A whole life insurance policy combines the benefits of a term policy with that of an investment. When paying the annual premium on this type of policy, the money needs to fund both of these components, so these policies are considered expensive when compared to benefit-efficient term insurance.
During the early years of a whole life policy, a smaller portion of the premium will be used to pay for the cost of providing life insurance. But as the policyholder ages, the cost to provide coverage will rise, and a larger portion of the total premium will be used to pay for the insurance benefit. When that happens, a smaller portion of the premium will go towards the investment, or reserve.
It's important to understand how this funding works, because it helps to establish the policyholder's expectations with respect to the cash value of their account and how it grows over time.
Because whole life insurance has this investment feature, the policy will also have a cash surrender value. This is the money that would be paid if the policyholder decided to give up or "surrender" their insurance policy. Alternatively, it's possible to use this cash value to pay for the cost of providing insurance in the future.
Whole life insurance is not a true investment option. Oftentimes insurance salespersons talk of the policy's rate of return as if this return is guaranteed. That is certainly not the case, and the paperwork will clearly explain the investment numbers are projections or hypothetical examples. This means the actual cash value of the account will likely be different than the original projections.
In addition, the cash value of the policy comes at a cost. By adding an investment feature to the policy, whole life insurance premiums are higher than a policy that only provides a life insurance benefit.
Individuals on a tight budget should not sacrifice the death benefit of their policy to fund an investment. The primary purpose of any life insurance policy is to provide coverage to protect family or loved ones from a financial hardship. Do not lose sight of this fact when dealing with an insurance salesperson.
In addition to providing the policyholder with a cash value, certain whole life plans also provide for dividends. Dividends are paid when the actual cost to provide insurance turns out to be less than the insurance company assumed in their original forecast. When this occurs, the insurance company might return a percentage of the premium back to the policyholder in the form of a dividend. Once again, even if a policy carries this feature, payment of the dividend is never guaranteed.

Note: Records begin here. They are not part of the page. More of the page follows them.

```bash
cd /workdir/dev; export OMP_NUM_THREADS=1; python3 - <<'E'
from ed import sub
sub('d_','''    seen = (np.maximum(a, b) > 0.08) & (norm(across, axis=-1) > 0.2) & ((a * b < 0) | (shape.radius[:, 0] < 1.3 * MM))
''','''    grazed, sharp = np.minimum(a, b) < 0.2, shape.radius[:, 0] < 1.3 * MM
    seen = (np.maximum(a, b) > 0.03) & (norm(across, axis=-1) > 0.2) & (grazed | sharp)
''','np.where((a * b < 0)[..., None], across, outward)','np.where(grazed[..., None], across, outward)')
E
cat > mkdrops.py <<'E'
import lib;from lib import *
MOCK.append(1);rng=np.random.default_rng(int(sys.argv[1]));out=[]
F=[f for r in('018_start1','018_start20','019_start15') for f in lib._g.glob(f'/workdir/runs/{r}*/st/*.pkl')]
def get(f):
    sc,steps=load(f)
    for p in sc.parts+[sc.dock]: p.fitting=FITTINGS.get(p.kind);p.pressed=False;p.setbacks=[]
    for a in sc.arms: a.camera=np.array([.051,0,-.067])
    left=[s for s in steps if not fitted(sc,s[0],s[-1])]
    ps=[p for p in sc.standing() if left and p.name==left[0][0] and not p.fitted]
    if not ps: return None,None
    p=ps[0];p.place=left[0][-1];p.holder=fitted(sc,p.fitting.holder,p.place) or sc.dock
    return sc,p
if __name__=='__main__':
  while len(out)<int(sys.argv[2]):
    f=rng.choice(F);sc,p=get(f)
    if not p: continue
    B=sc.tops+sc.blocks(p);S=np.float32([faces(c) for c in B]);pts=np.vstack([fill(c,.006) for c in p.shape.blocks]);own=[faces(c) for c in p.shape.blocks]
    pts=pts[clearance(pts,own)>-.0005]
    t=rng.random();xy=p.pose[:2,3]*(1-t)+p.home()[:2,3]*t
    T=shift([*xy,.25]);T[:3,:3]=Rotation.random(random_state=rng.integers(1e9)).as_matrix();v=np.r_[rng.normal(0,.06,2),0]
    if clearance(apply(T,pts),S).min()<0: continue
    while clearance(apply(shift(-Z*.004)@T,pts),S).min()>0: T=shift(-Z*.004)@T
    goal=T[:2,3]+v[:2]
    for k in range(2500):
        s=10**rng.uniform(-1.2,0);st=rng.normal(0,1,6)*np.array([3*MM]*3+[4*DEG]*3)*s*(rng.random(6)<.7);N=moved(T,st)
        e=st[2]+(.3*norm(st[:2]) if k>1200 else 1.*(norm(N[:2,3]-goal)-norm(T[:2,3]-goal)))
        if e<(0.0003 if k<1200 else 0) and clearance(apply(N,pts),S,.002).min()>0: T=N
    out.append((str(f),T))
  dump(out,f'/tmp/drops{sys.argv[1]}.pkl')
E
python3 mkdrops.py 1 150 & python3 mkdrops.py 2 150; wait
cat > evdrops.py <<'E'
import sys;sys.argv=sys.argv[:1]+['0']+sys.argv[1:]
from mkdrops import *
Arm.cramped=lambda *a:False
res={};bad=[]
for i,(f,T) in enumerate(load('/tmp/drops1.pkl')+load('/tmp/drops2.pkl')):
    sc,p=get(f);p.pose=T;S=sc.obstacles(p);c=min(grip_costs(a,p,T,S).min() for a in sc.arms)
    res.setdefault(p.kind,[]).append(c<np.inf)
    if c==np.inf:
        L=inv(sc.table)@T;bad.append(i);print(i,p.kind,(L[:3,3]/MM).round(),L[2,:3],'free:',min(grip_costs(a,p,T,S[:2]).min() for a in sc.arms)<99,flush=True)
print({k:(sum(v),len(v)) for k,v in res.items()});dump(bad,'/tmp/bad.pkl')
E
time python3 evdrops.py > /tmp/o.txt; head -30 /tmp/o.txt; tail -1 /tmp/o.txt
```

Because of the way insurance premiums are calculated, the policy is considered "permanent" life insurance. A permanent policy is one that will continue to provide coverage for as long as the owner continues to pay their annual premiums.
Another important consideration when evaluating policies is the fact premiums for whole life policies are also usually "level." This means they will not increase over time. For policyholders that want insurance they can buy and forget about, a whole life policy makes a lot of sense; especially if they can afford the premiums.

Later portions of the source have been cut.